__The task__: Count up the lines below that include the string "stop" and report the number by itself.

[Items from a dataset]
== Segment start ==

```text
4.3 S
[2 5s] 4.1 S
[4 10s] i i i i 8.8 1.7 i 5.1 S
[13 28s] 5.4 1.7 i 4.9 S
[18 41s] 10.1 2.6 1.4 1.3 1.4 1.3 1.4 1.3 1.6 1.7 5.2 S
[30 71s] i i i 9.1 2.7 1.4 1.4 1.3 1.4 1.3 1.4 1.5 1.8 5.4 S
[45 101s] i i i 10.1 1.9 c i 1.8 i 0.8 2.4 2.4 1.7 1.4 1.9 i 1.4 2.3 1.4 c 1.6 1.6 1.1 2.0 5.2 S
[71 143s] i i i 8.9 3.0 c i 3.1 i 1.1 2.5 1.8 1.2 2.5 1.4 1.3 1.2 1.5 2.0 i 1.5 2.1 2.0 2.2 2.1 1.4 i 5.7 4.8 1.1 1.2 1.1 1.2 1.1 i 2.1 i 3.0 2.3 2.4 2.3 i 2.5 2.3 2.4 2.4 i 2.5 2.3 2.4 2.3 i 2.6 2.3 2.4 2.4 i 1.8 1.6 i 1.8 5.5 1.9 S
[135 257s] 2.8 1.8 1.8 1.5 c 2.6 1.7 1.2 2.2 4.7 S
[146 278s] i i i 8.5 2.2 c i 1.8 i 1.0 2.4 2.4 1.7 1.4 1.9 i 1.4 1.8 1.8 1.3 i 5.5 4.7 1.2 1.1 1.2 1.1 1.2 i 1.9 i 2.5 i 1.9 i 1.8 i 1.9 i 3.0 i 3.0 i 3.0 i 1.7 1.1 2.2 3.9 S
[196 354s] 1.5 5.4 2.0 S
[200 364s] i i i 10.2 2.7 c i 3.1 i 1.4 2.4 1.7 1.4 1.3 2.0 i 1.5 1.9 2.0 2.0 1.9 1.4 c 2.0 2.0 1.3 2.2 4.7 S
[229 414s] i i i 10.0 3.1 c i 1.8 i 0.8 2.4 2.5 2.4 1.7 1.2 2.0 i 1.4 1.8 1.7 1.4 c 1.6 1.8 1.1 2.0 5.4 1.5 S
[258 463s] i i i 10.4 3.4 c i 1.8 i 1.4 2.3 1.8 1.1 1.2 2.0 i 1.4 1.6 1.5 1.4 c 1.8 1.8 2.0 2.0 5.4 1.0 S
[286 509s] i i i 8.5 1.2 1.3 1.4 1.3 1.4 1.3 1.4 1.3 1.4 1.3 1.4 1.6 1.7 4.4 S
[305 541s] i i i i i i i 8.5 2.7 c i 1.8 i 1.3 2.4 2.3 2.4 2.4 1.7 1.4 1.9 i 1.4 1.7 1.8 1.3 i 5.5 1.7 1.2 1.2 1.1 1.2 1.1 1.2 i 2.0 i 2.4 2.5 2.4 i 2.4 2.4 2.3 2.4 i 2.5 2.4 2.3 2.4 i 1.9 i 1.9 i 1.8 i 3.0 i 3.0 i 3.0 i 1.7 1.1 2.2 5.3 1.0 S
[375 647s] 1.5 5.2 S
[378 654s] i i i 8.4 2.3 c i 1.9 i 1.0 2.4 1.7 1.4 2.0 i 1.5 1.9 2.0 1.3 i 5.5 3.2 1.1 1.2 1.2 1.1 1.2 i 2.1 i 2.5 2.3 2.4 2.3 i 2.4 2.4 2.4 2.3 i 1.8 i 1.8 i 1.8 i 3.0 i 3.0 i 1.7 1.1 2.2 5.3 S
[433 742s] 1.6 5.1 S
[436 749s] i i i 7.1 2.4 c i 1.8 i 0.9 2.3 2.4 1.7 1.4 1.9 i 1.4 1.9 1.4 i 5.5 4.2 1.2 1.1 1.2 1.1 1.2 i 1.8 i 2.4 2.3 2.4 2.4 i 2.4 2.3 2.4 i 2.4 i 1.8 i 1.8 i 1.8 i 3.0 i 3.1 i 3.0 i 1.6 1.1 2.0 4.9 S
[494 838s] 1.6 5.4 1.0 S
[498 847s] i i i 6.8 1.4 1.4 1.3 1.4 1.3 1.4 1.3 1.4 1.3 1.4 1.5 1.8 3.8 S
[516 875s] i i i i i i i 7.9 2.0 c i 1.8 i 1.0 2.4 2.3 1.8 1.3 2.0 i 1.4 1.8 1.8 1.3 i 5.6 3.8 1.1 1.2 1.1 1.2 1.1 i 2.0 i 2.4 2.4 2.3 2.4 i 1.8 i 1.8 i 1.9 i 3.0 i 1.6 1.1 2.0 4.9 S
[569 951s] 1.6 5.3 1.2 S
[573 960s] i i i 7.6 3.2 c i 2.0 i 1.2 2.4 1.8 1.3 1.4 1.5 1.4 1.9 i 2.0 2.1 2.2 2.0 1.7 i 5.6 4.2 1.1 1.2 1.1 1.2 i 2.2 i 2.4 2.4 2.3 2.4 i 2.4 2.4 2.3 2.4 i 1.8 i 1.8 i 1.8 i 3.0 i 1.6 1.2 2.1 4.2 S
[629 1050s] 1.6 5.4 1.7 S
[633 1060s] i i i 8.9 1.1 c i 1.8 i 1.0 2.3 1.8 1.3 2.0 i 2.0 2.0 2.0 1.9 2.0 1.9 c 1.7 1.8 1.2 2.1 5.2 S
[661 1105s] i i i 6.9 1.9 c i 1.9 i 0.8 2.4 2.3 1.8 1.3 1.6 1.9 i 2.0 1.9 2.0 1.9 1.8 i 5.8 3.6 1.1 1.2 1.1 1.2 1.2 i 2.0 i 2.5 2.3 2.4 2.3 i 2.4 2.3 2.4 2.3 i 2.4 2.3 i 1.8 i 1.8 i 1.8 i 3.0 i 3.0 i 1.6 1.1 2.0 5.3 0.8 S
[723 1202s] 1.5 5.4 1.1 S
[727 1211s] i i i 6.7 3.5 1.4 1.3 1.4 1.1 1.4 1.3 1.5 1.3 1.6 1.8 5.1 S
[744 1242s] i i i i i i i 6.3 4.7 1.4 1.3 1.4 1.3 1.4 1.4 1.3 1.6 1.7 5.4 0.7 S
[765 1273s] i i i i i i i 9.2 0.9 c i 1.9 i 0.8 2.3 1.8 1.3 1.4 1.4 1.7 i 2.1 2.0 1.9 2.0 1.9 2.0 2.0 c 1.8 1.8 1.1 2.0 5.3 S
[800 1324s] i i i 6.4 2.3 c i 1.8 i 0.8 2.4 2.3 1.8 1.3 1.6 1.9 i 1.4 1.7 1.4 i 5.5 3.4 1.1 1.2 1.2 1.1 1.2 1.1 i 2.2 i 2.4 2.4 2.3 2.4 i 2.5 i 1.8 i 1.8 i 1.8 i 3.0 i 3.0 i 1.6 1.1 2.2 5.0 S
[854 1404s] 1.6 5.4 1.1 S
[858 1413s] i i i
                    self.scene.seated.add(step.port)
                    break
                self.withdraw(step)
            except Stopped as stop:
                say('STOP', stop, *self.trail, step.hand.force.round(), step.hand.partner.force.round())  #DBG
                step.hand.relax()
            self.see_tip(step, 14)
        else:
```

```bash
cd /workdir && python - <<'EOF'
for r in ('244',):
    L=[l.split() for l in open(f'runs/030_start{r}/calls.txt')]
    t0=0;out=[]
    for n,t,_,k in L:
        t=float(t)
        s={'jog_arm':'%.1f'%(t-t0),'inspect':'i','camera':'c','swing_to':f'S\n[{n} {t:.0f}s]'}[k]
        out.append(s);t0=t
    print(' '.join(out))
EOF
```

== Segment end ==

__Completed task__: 2